Jiří Havelka

Jiří Havelka

Born June 17, 1980

He studied directing at the Department of Alternative and Puppet Theatre at DAMU (Academy of Performing Arts in Prague).
For nearly twenty years, he was a faculty member at DAMU’s Department of Alternative and Puppet Theatre (KALD), and for eight of those years, he served as the head of the department.

Already during his studies, he directed and acted at Studio Ypsilon. In 2003, he became a member and one of the creative figures of the theatre ensemble VOSTO5. From the very beginning, his theatrical work has focused on collective improvisation as a method of creating original authorial productions. After leaving his permanent position at Ypsilonka, he collaborated with various theatres, including Divadlo Na zábradlí, HaDivadlo, and Divadlo Husa na provázku.

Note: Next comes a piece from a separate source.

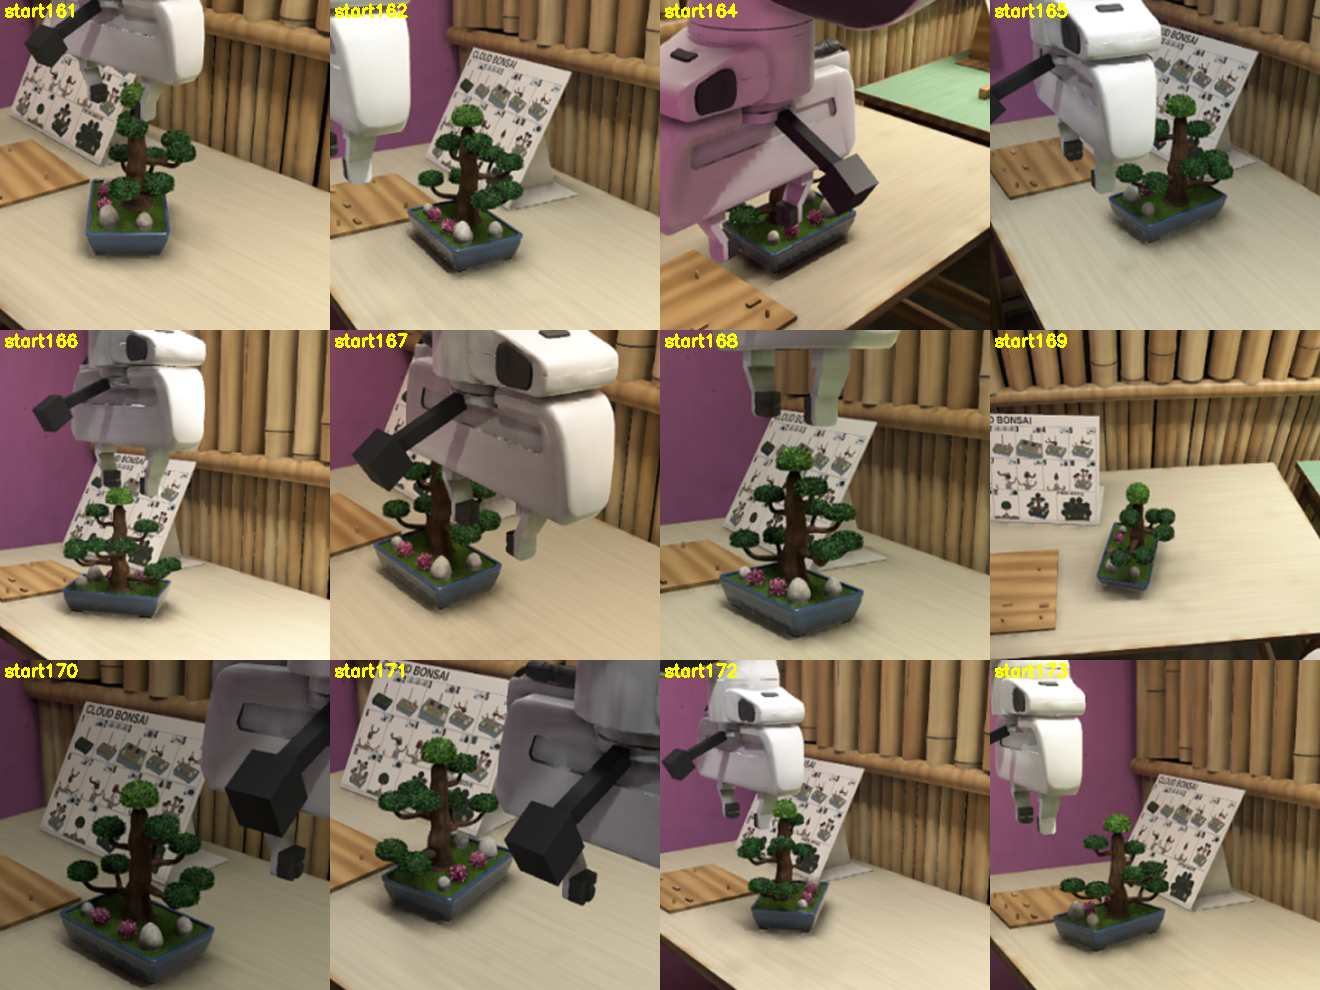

He also directed several international projects, such as the Czech-German EXIT 89 (2008), or the concert show Here I Am Human! with the British group The Tiger Lillies for Archa Theatre. He has also led several Czech-Canadian projects involving Indigenous actors.

Currently, his work is closely connected with the VOSTO5 ensemble, of which he is a member. This group has long brought pure improvisation, verbal juggling, parody, and mockery into Czech theatre, while also exploring dance and physical theatre. He collaborates with numerous Czech and Slovak theatre stages, and he is the author of both plays and film scripts for his own films.

In his original works, he consistently explores the possibilities of theatrical time and space, the creation of theatrical illusion, and emphasizes the uniqueness of theatre as a tool of direct communication. He searches for a new role for theatre in the age of virtual media and finds it primarily in the power of imagination, the principle of play, and shared physical presence.

He is the recipient of numerous awards, including the Alfréd Radok Award for Talent of the Year (2007) and the Award for Outstanding Contribution to the Reflection of Modern History (2016). In 2021, he received the Rudolf Medek Prize for exemplary efforts in bringing important—though often painful—topics of modern Czech (Czechoslovak) history to public awareness.

His original plays regularly receive votes in the Production of the Year critics’ poll and are invited to prestigious festivals in the Czech Republic as well as in Poland, Slovakia, Germany, Finland, Austria, Ireland, Spain, Bulgaria, Slovenia, and beyond. He frequently leads workshops at festivals, focusing on mastering the elementary elements of theatrical language.